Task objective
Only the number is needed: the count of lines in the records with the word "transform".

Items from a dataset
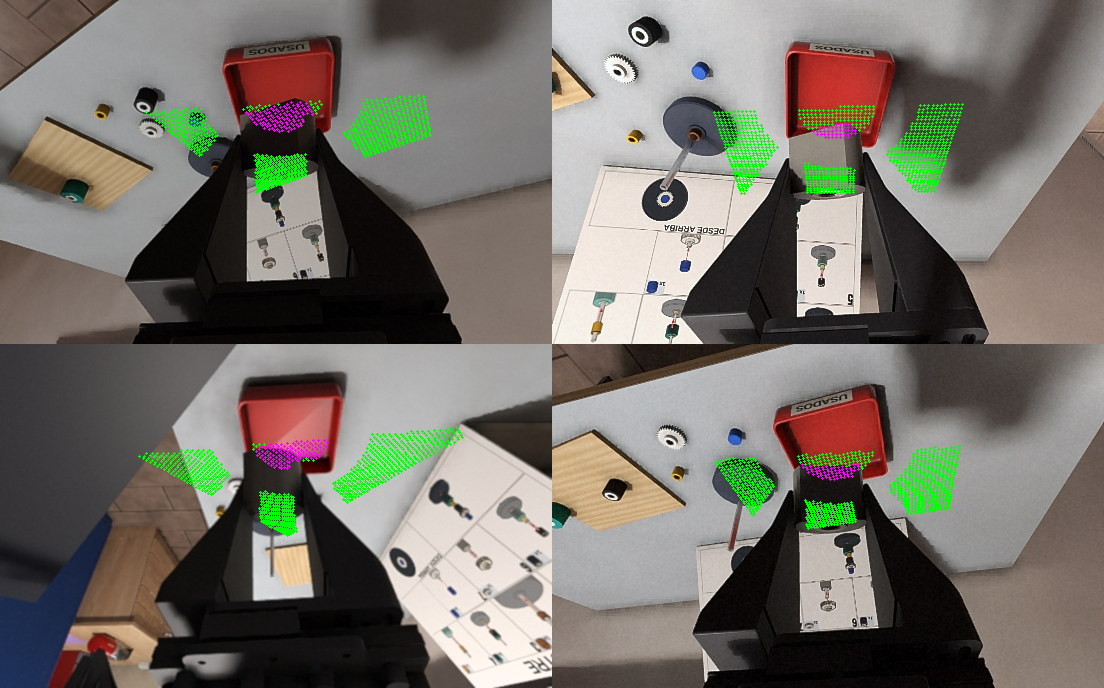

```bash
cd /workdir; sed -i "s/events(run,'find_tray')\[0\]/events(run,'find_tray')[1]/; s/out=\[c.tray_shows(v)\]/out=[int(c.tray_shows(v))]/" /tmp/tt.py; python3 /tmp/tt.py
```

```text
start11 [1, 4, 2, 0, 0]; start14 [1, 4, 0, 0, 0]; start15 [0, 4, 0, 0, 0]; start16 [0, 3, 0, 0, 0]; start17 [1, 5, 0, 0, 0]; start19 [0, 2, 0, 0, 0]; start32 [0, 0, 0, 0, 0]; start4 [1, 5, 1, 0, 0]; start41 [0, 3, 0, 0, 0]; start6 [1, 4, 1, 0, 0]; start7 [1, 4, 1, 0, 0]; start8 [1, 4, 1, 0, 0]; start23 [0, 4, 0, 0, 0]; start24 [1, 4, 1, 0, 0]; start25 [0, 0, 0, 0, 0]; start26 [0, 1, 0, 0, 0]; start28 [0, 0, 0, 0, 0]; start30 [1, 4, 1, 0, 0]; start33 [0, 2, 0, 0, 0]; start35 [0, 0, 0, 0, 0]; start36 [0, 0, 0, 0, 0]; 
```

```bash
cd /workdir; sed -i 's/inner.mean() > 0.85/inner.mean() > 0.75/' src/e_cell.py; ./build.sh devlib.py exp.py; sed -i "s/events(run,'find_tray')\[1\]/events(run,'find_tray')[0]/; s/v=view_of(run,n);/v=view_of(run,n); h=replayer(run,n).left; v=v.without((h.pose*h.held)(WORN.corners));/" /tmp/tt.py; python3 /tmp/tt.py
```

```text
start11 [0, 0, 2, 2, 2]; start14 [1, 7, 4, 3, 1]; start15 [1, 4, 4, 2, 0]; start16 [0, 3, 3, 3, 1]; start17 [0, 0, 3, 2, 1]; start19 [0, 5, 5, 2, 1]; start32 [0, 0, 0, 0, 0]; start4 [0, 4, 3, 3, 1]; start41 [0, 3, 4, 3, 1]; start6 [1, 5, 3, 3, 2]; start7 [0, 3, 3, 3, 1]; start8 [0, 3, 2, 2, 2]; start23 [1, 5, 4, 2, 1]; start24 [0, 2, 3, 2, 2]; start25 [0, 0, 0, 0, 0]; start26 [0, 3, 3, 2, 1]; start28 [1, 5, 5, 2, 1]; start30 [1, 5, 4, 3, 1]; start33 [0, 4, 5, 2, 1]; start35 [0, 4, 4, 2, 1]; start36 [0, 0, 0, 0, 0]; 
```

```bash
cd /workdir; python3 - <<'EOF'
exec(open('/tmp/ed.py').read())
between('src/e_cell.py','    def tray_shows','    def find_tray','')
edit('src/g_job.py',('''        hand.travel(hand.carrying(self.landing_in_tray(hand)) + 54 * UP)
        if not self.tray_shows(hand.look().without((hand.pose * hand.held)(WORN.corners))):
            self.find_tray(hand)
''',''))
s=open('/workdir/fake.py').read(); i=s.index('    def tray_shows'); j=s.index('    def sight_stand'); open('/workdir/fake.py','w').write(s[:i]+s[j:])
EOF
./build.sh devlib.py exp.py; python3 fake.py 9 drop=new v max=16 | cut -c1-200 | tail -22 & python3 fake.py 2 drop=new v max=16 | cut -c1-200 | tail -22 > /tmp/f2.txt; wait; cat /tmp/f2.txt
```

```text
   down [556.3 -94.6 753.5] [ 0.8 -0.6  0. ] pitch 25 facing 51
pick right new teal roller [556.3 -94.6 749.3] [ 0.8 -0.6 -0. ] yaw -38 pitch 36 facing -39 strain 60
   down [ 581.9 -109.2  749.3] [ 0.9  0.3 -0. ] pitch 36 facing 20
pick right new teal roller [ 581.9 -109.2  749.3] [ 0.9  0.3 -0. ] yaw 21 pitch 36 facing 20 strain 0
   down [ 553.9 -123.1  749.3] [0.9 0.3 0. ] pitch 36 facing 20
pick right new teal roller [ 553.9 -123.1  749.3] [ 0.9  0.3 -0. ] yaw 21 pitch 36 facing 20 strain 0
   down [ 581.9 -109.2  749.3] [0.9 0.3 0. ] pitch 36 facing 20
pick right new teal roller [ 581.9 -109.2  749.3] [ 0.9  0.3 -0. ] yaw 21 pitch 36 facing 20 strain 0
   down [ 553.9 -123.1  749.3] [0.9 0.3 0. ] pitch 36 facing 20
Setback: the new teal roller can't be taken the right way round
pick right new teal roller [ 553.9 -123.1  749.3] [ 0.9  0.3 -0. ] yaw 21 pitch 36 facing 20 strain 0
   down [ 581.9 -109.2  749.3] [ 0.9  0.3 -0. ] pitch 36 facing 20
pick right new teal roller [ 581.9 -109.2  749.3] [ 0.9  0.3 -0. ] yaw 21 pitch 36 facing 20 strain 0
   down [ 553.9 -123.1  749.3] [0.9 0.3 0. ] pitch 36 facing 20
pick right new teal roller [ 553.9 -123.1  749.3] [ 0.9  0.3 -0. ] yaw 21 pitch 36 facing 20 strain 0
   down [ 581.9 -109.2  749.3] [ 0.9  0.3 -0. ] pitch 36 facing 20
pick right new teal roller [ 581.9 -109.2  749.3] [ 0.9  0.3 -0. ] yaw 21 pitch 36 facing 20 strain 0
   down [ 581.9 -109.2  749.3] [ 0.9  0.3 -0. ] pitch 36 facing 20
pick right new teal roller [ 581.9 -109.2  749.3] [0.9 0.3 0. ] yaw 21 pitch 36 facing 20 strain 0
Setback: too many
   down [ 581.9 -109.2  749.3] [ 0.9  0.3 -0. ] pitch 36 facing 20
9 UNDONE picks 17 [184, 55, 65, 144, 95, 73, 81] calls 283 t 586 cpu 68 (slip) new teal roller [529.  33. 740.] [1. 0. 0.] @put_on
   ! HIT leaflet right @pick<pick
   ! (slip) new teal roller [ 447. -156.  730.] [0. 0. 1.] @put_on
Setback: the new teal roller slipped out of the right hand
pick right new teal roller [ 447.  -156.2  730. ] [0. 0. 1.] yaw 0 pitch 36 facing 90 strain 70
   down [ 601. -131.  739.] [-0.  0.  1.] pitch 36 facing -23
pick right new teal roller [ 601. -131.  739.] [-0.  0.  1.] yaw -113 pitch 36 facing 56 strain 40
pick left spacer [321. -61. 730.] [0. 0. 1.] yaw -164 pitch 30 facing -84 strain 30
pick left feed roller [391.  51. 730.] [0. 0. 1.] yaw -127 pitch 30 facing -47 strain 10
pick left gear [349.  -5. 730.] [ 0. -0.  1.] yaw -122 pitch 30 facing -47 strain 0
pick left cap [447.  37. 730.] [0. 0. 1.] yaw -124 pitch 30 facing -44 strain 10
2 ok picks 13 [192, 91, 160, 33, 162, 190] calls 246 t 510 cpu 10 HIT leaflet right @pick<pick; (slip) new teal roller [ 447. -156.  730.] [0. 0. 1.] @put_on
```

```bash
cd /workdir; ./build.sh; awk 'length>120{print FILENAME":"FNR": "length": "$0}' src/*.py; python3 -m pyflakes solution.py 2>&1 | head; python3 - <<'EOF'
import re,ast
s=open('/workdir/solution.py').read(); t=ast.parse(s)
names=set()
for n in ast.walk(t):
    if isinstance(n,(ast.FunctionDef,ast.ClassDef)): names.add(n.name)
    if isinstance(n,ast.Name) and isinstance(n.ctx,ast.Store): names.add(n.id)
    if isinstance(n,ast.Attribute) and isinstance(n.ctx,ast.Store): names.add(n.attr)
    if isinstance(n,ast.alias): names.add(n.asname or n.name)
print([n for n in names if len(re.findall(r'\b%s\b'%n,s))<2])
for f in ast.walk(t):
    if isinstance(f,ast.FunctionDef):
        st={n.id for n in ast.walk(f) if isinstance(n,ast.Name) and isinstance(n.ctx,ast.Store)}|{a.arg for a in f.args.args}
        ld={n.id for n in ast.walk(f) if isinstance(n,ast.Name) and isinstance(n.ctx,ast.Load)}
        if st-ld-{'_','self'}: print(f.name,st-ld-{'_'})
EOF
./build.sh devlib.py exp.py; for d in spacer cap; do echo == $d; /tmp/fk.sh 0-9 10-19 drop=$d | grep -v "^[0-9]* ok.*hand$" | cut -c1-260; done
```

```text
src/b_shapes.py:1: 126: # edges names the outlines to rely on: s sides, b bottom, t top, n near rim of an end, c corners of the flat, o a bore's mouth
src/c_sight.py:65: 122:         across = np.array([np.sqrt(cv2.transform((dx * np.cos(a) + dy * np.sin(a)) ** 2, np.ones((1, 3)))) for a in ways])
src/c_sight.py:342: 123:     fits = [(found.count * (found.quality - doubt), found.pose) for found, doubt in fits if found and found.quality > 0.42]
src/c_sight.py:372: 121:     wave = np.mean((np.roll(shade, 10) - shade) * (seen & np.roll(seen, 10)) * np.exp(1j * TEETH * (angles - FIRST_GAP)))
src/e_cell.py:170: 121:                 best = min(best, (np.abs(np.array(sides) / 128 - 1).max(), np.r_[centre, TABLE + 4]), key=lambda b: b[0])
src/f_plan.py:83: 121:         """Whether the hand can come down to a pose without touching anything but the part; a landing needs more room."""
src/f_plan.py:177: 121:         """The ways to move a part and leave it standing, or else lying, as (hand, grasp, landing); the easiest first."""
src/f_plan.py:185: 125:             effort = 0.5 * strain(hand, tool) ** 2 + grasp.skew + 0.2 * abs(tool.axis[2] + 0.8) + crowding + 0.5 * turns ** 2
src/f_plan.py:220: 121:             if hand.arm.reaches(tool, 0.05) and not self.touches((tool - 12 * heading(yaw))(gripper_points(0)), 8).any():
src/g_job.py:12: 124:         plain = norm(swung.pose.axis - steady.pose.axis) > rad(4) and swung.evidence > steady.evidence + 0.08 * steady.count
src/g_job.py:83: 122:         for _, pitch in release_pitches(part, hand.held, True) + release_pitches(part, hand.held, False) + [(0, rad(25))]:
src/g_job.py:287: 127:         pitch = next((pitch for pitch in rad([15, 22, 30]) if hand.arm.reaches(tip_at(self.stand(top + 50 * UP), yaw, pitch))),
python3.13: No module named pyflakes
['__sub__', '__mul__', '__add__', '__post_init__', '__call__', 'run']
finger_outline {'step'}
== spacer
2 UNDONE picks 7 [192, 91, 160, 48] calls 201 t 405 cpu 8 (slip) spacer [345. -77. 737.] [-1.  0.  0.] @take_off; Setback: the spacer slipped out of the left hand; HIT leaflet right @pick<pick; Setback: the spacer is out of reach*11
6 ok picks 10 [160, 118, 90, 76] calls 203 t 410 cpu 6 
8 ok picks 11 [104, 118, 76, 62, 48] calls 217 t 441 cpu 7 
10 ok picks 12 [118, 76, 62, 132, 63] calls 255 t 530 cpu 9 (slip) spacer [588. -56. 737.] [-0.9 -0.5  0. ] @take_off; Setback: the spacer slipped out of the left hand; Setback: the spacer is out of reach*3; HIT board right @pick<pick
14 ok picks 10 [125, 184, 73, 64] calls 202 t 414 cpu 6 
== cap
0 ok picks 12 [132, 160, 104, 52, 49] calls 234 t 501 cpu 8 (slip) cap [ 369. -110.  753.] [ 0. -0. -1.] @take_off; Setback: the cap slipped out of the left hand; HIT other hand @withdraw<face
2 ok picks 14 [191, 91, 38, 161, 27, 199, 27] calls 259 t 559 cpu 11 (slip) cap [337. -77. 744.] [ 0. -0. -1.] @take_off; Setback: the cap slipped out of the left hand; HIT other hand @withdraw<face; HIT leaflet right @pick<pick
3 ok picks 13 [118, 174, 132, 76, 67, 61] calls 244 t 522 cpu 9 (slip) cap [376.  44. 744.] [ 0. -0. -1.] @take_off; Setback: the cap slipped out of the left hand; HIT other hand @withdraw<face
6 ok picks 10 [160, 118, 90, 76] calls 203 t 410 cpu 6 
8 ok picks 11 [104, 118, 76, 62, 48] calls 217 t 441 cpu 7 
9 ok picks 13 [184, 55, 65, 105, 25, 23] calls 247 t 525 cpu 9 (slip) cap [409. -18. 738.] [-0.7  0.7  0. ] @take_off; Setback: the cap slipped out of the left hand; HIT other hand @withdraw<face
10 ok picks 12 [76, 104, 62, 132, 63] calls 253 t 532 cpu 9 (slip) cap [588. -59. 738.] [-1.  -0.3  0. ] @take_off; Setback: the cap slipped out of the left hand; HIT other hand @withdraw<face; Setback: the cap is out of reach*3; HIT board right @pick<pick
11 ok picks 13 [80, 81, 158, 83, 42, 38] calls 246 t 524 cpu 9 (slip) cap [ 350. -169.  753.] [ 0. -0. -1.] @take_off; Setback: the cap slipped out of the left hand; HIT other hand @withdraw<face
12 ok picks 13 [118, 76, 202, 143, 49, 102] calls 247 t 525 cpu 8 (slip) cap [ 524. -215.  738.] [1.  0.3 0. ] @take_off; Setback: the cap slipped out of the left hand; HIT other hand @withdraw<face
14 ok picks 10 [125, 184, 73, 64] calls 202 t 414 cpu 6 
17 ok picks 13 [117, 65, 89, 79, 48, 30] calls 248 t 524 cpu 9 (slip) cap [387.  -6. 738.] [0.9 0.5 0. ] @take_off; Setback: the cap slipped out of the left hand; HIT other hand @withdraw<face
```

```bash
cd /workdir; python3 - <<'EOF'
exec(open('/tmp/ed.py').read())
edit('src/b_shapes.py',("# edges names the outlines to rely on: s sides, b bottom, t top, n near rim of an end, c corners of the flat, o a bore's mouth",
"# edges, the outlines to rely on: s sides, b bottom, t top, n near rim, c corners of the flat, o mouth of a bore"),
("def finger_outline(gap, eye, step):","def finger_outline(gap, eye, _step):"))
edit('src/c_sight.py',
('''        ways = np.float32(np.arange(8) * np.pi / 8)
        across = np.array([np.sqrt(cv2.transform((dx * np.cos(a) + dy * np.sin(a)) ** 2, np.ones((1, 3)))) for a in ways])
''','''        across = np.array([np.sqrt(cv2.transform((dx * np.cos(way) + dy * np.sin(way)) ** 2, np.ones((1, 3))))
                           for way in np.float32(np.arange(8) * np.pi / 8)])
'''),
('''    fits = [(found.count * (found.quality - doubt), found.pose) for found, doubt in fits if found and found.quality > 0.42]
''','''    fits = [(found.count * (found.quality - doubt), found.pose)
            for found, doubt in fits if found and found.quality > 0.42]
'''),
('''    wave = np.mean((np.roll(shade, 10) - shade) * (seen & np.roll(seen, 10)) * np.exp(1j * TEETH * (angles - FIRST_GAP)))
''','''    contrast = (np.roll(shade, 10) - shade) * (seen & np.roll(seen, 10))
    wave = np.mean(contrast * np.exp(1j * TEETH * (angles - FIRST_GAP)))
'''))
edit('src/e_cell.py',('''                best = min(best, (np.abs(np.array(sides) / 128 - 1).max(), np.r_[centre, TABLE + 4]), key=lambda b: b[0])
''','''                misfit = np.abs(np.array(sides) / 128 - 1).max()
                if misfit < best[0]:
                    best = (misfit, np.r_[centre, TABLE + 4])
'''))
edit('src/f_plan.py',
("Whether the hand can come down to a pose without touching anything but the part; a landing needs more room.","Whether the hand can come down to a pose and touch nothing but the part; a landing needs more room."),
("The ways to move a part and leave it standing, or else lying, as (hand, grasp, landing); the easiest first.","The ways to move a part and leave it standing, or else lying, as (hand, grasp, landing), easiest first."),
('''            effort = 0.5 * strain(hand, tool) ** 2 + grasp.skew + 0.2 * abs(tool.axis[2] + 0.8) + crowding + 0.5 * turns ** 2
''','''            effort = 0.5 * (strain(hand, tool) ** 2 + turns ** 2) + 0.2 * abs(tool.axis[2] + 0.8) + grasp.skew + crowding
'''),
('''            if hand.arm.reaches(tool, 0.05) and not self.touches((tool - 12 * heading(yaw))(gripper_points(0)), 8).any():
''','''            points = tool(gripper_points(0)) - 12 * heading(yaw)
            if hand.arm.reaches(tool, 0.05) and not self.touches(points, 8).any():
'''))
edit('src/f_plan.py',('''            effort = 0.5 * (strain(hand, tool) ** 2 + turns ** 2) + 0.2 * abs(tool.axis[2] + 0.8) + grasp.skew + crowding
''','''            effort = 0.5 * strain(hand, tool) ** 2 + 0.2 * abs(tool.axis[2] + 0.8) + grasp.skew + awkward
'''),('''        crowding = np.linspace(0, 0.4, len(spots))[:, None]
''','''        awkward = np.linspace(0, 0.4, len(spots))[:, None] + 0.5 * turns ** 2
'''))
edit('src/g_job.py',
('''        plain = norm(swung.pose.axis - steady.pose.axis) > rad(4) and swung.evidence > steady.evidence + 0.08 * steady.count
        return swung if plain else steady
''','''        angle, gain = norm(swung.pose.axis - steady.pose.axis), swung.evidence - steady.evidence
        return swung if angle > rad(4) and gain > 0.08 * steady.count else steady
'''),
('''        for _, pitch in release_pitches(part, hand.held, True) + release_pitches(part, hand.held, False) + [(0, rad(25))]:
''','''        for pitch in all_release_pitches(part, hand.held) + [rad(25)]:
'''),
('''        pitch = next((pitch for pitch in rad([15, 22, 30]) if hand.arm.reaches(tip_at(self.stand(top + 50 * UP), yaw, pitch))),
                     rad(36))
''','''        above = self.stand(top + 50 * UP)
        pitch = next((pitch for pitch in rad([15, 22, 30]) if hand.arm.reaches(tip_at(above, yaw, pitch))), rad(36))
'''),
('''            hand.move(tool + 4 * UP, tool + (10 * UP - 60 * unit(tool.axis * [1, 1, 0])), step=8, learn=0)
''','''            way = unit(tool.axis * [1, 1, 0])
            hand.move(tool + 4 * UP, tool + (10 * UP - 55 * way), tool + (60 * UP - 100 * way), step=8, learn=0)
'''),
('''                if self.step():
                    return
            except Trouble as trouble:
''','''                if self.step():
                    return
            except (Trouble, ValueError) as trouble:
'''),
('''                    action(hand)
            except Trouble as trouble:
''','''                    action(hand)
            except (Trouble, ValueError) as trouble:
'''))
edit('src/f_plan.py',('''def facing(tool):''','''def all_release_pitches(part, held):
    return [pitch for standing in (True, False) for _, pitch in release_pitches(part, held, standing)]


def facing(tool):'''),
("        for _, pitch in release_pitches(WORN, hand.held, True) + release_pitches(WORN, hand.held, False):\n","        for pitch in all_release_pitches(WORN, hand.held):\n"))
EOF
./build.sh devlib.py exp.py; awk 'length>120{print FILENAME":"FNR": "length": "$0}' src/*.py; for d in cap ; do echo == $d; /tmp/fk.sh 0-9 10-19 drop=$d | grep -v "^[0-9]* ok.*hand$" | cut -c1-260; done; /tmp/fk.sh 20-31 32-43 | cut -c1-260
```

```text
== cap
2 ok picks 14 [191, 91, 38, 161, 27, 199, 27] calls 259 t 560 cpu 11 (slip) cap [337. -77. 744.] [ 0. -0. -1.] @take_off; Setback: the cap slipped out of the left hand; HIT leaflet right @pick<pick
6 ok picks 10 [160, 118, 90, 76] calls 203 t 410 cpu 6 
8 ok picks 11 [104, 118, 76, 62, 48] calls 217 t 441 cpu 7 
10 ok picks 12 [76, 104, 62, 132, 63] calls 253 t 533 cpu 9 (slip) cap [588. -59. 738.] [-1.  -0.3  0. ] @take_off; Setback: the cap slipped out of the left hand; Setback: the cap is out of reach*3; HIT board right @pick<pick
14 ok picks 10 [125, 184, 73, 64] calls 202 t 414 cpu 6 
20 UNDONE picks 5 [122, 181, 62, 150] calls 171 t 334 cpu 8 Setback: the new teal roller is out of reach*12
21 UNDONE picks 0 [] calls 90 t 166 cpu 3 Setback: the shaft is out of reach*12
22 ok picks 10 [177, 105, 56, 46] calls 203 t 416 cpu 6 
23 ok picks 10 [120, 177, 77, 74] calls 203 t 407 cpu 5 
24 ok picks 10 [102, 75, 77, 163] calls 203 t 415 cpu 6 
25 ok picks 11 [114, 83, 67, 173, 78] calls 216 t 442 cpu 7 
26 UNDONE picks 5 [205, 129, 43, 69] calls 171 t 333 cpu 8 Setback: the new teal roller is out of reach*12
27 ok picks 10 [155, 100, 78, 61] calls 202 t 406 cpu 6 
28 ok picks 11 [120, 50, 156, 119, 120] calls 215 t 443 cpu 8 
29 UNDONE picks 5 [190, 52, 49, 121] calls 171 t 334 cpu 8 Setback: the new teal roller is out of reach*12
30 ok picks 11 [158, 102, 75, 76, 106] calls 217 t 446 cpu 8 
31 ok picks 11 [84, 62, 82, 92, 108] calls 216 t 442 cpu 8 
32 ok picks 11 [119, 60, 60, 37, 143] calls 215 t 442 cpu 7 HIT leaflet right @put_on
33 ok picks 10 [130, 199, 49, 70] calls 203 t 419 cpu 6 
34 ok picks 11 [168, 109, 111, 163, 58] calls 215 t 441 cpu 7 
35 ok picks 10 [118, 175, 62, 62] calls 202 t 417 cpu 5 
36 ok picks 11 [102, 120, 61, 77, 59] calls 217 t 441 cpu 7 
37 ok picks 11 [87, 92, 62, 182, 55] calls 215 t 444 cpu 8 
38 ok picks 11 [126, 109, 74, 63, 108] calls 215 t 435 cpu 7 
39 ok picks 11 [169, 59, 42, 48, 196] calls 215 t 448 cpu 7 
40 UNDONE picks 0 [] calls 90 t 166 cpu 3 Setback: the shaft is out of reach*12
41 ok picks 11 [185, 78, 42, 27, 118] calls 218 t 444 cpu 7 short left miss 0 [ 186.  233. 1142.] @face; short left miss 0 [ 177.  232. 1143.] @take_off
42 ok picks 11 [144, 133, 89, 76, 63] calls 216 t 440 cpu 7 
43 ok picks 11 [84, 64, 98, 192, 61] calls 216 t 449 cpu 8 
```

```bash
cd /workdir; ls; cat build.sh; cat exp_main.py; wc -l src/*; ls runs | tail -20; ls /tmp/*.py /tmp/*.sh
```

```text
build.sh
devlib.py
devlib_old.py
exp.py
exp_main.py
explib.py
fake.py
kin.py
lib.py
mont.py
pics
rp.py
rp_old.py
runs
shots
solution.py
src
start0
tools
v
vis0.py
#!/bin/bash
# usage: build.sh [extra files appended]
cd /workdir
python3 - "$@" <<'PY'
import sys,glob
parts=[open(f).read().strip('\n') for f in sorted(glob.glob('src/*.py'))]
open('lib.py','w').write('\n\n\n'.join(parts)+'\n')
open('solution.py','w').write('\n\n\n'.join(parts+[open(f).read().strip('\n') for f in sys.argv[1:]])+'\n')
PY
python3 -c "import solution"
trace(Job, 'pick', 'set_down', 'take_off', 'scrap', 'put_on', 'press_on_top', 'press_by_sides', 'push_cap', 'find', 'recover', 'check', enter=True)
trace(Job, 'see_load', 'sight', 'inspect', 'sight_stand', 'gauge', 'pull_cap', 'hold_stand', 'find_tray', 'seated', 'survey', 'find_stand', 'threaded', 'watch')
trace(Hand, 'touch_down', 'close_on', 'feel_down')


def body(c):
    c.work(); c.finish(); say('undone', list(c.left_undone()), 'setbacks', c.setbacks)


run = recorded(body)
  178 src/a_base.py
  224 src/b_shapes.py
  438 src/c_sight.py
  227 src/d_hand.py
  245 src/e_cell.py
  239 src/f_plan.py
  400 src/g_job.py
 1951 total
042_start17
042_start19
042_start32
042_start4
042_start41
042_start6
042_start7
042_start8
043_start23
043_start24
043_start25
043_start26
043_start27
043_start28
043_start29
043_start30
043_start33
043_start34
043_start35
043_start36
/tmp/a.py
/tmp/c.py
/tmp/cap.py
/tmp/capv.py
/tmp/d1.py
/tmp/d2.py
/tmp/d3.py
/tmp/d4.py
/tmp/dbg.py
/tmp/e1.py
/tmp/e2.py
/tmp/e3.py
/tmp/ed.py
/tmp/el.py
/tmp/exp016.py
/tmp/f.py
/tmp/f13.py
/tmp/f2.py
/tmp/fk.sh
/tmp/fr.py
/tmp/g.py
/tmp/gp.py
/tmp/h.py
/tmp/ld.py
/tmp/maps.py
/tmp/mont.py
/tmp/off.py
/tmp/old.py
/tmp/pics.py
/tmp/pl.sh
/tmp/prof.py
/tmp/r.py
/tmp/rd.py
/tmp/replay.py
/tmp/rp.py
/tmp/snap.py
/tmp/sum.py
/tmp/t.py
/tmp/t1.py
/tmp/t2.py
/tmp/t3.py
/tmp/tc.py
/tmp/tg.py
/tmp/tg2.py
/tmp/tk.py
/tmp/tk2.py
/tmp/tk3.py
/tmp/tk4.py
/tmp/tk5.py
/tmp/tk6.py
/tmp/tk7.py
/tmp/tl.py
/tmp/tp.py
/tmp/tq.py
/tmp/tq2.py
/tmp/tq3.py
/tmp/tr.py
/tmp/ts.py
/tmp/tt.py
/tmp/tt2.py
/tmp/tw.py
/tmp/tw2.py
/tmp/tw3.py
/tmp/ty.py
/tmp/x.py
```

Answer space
3